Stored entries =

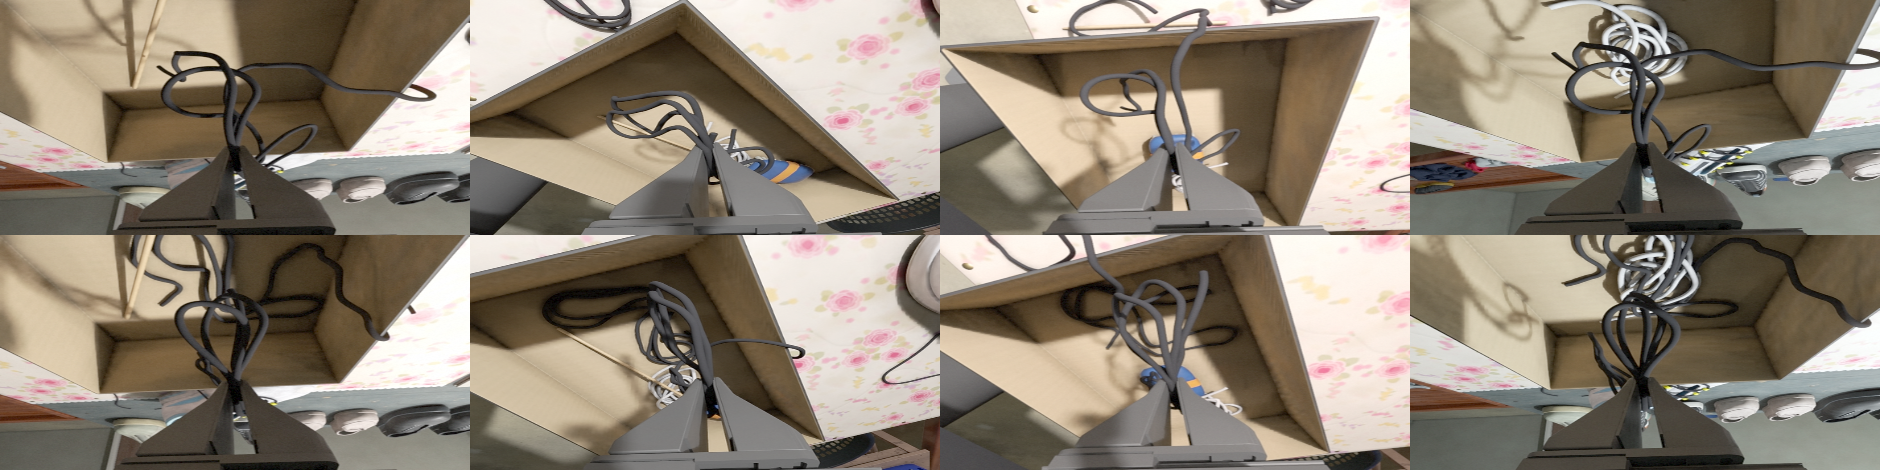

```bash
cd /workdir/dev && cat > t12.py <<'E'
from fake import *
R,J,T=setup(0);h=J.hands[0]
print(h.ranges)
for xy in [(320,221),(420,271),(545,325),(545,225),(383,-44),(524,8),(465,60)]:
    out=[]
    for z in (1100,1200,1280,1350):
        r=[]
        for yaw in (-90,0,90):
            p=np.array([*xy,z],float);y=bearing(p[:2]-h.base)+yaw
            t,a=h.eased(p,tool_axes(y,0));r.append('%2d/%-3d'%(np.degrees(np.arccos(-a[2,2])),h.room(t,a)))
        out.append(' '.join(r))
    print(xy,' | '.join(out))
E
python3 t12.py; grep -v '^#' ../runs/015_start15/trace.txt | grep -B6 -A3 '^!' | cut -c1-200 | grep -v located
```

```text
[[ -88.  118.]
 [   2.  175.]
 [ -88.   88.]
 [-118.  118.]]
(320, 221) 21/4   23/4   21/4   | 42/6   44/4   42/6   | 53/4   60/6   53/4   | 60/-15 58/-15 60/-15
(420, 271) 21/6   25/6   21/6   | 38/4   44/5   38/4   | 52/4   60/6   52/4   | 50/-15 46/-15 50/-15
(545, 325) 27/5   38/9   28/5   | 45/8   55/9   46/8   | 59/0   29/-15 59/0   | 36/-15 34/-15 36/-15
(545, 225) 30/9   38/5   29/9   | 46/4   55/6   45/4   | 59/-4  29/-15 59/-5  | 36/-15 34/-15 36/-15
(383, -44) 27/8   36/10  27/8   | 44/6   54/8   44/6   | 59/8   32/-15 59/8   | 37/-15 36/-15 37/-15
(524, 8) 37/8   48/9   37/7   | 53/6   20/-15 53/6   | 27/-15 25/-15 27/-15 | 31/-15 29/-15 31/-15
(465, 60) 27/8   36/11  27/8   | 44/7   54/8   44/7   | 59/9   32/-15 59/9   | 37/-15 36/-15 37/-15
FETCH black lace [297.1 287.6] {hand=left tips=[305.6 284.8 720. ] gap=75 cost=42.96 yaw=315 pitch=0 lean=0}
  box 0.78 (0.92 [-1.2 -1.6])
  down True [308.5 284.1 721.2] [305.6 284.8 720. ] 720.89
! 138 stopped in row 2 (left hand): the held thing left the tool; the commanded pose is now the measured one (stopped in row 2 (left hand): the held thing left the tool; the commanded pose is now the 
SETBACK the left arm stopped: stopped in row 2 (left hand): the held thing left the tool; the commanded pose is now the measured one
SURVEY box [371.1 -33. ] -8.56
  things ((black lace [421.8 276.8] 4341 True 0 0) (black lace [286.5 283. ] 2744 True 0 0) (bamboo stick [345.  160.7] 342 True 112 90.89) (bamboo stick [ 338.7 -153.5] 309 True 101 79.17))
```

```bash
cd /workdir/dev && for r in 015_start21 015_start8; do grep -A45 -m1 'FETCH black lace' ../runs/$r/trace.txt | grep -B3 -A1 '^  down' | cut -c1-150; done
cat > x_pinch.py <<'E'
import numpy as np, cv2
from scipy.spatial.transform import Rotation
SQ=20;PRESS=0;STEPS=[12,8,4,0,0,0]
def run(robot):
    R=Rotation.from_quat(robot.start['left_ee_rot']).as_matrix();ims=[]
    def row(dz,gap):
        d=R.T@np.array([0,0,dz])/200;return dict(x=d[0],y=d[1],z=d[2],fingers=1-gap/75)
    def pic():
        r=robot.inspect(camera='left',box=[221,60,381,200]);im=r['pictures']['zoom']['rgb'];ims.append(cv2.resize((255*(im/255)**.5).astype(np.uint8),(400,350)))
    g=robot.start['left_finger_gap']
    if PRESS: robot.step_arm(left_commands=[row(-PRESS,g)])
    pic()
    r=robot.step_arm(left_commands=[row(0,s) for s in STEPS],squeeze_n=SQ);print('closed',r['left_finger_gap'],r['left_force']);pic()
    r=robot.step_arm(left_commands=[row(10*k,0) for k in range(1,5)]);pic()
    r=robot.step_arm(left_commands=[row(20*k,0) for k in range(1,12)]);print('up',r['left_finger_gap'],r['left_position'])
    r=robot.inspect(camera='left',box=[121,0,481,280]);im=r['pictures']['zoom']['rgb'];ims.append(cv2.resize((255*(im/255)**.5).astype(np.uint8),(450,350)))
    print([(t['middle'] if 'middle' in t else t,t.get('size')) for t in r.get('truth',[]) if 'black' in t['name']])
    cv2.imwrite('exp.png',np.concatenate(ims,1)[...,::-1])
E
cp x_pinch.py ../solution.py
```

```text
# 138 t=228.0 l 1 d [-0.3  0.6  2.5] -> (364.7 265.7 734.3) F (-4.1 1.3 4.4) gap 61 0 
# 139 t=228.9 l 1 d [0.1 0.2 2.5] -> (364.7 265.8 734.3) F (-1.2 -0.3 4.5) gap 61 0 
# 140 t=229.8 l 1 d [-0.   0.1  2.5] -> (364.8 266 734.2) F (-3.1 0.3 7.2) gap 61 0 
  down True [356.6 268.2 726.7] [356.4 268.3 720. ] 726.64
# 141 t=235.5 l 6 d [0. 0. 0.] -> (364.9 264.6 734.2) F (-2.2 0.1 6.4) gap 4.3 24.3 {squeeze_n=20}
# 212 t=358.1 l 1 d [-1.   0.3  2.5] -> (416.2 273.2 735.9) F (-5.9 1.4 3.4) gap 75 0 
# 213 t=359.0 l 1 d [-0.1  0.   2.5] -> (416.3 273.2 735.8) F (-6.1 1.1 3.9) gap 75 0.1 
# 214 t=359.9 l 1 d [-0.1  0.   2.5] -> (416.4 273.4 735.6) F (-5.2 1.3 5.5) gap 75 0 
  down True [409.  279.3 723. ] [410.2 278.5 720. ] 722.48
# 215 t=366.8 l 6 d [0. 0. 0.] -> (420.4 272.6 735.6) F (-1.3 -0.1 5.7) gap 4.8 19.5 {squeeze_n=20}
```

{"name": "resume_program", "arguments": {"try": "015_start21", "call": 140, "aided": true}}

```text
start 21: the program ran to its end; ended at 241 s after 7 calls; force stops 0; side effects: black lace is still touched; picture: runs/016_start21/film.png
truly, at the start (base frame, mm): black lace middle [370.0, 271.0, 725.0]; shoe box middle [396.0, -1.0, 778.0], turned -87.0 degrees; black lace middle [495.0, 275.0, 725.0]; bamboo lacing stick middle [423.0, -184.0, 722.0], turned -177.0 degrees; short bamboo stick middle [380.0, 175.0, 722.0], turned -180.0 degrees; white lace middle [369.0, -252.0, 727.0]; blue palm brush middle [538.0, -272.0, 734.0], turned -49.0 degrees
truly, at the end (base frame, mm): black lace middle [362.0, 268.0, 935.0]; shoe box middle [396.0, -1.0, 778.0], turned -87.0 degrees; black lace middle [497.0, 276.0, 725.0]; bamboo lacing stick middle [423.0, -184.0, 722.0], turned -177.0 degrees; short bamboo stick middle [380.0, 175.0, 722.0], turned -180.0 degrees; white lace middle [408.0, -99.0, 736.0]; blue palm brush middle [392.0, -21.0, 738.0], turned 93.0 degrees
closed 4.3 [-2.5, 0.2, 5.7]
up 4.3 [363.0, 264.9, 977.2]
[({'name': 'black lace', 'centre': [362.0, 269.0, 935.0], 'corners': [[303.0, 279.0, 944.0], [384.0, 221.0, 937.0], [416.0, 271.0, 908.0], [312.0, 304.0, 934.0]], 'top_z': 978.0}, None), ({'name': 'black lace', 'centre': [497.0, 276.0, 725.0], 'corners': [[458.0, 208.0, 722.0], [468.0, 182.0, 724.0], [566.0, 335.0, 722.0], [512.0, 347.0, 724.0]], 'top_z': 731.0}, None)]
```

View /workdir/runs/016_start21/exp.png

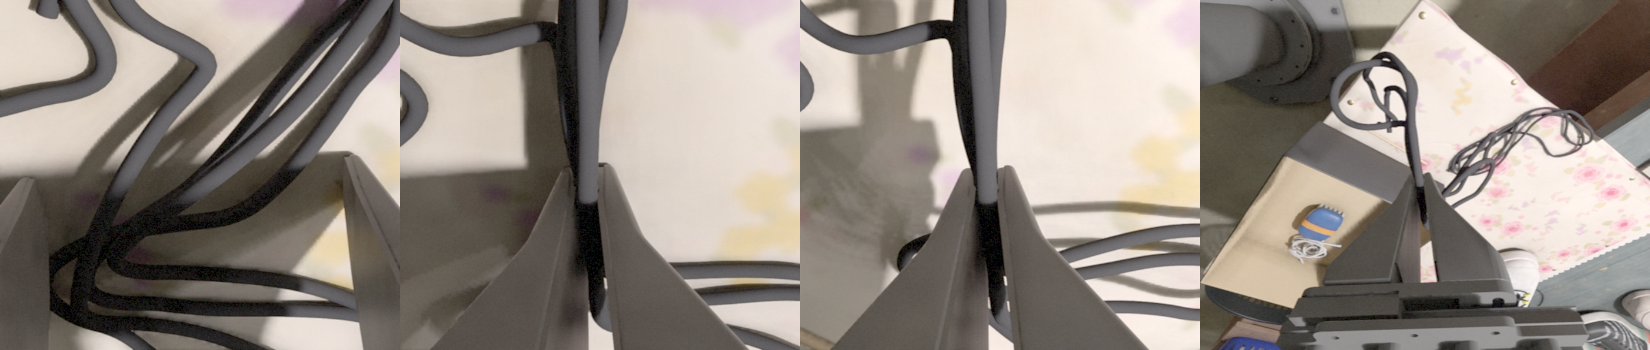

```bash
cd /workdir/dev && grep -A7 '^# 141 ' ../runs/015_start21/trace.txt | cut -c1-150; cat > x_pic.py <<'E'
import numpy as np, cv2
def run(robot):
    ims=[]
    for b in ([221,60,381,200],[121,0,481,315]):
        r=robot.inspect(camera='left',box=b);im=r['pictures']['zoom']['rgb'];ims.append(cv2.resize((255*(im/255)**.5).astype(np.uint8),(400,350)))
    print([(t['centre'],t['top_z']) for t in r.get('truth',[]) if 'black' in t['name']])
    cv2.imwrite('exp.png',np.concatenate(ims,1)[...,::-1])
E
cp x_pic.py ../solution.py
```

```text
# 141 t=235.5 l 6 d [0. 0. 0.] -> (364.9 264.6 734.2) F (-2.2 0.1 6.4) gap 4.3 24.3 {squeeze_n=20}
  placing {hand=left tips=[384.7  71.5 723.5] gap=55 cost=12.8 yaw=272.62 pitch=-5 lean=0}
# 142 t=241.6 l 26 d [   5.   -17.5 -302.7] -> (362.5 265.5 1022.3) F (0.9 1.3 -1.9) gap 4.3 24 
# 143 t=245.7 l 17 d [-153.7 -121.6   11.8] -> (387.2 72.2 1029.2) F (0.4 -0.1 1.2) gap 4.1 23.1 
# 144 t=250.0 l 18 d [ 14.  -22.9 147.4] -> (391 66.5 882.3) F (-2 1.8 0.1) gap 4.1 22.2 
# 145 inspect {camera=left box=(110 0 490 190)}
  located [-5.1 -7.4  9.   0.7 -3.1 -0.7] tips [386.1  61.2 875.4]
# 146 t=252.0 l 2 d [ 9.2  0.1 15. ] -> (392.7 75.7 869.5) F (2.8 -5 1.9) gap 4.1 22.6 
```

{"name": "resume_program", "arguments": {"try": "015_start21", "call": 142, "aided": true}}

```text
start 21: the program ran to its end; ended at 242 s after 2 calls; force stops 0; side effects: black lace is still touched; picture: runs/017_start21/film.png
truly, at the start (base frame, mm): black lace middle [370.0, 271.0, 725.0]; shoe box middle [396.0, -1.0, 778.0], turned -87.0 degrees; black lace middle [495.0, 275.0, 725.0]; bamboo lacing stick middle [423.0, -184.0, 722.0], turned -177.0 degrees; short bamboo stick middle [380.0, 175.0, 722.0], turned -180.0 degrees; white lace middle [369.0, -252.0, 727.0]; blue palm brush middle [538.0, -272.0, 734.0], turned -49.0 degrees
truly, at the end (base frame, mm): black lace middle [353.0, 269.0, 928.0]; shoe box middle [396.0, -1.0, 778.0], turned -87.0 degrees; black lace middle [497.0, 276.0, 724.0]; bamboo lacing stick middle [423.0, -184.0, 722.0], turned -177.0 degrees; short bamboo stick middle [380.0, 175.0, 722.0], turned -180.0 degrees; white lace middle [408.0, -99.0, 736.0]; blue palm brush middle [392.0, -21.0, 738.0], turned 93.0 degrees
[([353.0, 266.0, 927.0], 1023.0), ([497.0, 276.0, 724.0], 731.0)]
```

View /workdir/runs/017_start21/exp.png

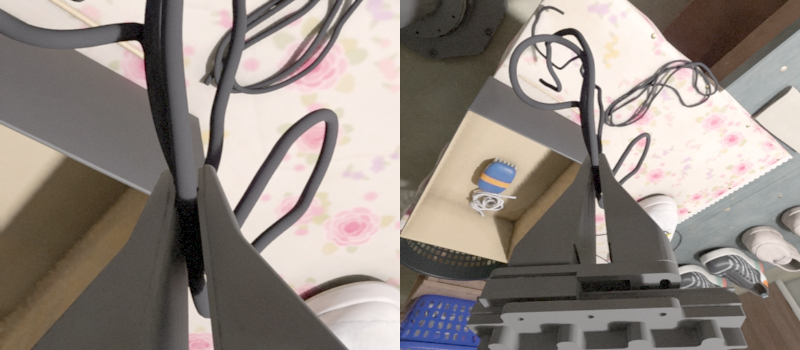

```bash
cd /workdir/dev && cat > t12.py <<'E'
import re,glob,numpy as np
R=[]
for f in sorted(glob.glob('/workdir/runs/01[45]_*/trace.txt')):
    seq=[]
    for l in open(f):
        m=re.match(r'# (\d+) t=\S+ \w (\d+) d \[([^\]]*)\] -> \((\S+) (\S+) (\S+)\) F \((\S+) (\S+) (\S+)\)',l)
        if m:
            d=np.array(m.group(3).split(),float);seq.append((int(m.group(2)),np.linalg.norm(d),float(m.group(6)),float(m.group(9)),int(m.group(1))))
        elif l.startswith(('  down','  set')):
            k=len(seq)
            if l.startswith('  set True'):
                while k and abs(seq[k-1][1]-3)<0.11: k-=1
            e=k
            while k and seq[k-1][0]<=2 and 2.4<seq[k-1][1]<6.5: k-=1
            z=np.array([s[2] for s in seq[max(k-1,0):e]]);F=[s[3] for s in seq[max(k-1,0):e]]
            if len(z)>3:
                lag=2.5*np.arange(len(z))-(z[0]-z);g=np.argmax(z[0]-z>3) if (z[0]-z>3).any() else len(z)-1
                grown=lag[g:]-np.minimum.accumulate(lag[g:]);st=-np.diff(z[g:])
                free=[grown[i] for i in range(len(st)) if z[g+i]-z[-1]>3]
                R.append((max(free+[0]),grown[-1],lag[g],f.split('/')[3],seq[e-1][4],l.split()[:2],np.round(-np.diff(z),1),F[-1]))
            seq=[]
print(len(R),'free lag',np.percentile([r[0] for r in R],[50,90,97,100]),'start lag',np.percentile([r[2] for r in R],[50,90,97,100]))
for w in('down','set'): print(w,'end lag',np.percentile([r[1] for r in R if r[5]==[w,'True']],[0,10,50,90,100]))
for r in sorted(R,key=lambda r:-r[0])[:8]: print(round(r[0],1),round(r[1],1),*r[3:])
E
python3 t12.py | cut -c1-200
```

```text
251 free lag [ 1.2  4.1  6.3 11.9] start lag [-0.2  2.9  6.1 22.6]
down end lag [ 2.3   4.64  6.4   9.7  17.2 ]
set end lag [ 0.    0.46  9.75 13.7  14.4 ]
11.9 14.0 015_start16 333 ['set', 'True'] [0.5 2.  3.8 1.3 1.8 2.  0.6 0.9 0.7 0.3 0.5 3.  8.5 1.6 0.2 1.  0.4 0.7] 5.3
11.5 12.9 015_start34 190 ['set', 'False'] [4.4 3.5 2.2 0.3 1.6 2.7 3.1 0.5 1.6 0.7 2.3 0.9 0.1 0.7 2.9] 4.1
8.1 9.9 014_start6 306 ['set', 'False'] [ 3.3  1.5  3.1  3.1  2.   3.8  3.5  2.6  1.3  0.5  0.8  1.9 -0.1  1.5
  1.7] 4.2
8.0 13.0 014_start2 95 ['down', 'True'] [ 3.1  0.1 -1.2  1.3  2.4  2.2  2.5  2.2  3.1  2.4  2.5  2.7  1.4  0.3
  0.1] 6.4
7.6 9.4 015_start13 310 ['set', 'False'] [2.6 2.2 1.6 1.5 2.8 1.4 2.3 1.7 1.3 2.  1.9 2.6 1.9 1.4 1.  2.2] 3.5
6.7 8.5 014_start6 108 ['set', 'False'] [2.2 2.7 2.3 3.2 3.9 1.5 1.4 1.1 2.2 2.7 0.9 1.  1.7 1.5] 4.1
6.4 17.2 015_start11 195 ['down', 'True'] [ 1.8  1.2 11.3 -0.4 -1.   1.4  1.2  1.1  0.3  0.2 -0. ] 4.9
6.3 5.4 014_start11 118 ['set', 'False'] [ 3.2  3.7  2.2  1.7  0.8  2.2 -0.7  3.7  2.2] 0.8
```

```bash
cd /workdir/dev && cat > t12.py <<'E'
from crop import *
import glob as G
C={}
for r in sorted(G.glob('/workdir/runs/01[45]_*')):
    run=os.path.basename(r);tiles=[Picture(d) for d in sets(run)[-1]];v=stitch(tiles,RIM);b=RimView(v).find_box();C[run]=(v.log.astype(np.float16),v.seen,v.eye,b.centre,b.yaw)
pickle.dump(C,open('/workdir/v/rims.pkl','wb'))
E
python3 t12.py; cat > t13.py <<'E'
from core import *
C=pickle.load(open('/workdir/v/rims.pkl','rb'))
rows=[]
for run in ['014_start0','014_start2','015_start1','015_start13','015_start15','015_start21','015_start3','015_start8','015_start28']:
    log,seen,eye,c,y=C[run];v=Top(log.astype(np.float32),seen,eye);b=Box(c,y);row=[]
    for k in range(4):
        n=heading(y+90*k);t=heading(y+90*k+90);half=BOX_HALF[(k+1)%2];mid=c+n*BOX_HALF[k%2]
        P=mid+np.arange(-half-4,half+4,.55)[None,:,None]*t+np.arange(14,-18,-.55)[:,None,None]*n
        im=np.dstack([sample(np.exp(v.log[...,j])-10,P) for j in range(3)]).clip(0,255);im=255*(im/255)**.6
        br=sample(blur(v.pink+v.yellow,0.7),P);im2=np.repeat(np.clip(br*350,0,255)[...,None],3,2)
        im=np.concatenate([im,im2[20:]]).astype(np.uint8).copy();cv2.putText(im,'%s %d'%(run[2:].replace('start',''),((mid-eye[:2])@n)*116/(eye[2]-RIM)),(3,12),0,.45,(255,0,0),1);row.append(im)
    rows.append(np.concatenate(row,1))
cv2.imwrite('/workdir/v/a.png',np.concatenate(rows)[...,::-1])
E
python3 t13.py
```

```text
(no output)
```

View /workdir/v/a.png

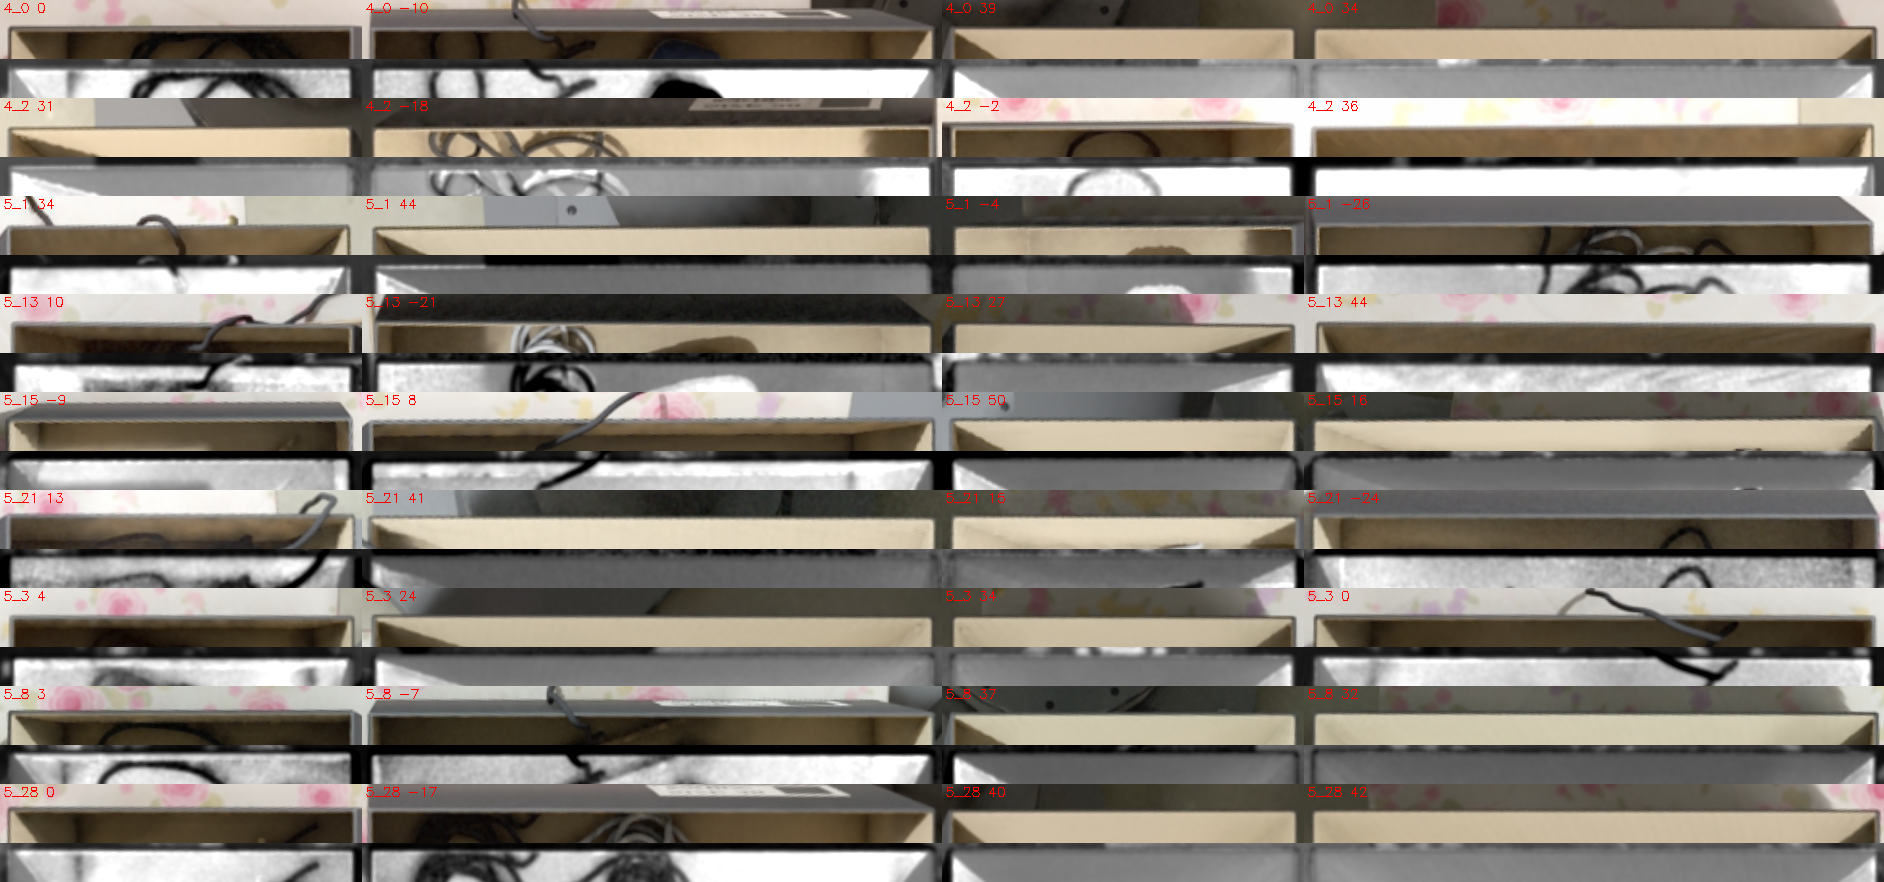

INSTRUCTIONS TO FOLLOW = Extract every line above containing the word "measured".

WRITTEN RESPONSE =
! 138 stopped in row 2 (left hand): the held thing left the tool; the commanded pose is now the measured one (stopped in row 2 (left hand): the held thing left the tool; the commanded pose is now the 
SETBACK the left arm stopped: stopped in row 2 (left hand): the held thing left the tool; the commanded pose is now the measured one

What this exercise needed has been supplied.